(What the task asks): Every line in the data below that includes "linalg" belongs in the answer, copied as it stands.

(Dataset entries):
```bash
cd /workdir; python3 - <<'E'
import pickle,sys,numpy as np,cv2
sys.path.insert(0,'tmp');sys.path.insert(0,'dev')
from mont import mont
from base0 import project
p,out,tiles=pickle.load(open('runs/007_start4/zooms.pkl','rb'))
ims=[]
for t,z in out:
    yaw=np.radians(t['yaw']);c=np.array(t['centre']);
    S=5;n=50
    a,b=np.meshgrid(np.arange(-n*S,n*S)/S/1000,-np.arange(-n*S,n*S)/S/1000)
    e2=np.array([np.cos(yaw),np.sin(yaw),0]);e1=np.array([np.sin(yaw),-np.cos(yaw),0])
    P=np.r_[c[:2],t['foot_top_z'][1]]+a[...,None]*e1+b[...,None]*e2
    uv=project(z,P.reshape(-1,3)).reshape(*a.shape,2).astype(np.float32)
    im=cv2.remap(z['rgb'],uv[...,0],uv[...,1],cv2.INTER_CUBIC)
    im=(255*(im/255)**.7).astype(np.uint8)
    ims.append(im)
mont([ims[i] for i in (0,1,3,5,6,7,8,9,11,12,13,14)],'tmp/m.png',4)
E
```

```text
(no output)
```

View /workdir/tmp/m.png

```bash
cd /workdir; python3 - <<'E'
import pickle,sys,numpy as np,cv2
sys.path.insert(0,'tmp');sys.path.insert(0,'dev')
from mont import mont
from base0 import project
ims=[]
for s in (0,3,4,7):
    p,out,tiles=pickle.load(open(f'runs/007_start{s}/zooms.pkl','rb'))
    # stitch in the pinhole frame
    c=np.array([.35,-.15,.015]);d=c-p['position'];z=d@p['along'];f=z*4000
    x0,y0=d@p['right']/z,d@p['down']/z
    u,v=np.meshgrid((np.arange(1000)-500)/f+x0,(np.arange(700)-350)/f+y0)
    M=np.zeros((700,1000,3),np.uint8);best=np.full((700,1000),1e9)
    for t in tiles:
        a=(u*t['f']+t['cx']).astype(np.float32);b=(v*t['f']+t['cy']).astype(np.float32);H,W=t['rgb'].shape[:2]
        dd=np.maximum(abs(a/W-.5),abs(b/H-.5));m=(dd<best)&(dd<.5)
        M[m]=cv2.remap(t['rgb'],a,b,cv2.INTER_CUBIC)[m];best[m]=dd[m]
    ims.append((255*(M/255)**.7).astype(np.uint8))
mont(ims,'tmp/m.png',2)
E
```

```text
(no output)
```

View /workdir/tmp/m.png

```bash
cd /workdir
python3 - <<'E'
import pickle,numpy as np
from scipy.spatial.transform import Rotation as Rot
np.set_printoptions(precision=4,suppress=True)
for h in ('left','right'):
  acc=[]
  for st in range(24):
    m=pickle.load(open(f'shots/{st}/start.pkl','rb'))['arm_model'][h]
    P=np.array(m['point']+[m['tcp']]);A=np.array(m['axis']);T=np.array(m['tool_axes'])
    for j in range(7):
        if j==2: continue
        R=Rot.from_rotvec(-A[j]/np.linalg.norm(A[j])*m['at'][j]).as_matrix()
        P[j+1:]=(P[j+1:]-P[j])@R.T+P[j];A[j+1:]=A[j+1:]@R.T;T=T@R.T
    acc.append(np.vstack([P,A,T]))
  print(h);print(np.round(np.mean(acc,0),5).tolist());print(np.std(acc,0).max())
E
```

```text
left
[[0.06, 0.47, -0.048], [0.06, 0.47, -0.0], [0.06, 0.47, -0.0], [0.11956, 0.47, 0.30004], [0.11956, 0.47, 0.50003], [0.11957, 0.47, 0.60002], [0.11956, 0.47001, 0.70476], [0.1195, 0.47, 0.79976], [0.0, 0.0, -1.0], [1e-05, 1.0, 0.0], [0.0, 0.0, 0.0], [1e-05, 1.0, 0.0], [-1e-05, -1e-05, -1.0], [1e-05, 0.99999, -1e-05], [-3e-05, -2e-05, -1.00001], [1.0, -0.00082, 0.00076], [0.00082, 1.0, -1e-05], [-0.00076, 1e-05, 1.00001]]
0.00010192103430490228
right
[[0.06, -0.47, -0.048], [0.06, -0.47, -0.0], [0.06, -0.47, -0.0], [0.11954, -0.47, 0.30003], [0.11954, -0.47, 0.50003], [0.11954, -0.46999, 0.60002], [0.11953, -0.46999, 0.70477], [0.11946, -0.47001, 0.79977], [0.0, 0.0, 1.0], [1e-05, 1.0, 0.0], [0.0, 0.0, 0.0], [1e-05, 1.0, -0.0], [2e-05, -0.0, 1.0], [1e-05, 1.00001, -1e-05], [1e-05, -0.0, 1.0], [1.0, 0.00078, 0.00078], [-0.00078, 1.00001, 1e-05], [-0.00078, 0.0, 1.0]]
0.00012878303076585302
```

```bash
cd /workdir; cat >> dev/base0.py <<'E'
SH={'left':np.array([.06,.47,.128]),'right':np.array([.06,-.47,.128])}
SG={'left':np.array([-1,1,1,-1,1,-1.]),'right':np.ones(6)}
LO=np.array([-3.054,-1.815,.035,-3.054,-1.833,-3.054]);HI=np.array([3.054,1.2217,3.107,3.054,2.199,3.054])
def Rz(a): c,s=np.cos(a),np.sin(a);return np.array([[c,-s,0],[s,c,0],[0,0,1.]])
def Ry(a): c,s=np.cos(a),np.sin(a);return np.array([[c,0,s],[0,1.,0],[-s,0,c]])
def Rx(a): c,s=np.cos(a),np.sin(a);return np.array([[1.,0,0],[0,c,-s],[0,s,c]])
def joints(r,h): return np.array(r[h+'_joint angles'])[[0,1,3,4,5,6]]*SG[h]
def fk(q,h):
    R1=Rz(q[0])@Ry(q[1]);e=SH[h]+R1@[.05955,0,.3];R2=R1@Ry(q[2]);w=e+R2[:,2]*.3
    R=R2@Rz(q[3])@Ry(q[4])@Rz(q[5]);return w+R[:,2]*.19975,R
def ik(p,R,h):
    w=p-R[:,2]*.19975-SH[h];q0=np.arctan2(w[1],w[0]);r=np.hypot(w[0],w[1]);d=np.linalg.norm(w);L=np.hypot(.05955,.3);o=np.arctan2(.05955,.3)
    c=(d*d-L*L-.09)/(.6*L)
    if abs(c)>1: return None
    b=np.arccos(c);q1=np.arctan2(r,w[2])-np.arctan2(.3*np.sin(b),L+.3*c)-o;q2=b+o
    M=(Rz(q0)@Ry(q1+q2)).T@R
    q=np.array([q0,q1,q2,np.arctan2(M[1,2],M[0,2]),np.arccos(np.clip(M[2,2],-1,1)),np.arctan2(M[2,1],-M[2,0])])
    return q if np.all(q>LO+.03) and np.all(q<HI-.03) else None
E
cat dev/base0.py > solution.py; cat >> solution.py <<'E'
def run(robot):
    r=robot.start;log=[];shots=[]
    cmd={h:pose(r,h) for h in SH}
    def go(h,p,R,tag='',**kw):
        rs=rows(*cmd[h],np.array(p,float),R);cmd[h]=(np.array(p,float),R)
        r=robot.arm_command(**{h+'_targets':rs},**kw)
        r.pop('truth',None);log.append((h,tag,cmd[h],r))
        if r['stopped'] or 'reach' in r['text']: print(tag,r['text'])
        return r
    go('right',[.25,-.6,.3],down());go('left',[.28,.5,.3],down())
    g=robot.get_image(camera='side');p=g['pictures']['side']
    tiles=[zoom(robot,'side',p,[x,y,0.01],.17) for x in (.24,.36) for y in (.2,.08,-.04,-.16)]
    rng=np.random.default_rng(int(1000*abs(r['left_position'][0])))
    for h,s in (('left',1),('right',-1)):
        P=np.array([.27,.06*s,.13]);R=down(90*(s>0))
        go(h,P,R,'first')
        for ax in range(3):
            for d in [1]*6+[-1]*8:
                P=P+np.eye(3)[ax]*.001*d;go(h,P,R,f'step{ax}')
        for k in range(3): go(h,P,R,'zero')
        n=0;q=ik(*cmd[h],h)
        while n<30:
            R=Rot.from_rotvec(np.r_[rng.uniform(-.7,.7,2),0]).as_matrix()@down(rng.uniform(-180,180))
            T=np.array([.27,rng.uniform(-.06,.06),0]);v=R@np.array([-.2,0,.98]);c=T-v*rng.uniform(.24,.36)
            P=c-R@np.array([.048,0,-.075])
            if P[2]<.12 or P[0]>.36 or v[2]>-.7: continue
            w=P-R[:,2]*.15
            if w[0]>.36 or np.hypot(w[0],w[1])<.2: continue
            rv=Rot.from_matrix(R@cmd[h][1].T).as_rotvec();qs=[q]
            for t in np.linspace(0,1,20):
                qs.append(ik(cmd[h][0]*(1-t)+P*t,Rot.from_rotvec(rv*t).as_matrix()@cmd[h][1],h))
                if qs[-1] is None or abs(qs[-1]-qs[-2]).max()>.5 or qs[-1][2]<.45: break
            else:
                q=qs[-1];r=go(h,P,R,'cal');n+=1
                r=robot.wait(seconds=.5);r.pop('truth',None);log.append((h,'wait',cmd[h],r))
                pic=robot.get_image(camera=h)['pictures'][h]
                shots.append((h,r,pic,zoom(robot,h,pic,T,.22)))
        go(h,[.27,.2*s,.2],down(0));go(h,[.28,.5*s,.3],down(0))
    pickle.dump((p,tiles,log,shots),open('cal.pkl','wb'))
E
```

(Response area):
        R=Rot.from_rotvec(-A[j]/np.linalg.norm(A[j])*m['at'][j]).as_matrix()
    w=p-R[:,2]*.19975-SH[h];q0=np.arctan2(w[1],w[0]);r=np.hypot(w[0],w[1]);d=np.linalg.norm(w);L=np.hypot(.05955,.3);o=np.arctan2(.05955,.3)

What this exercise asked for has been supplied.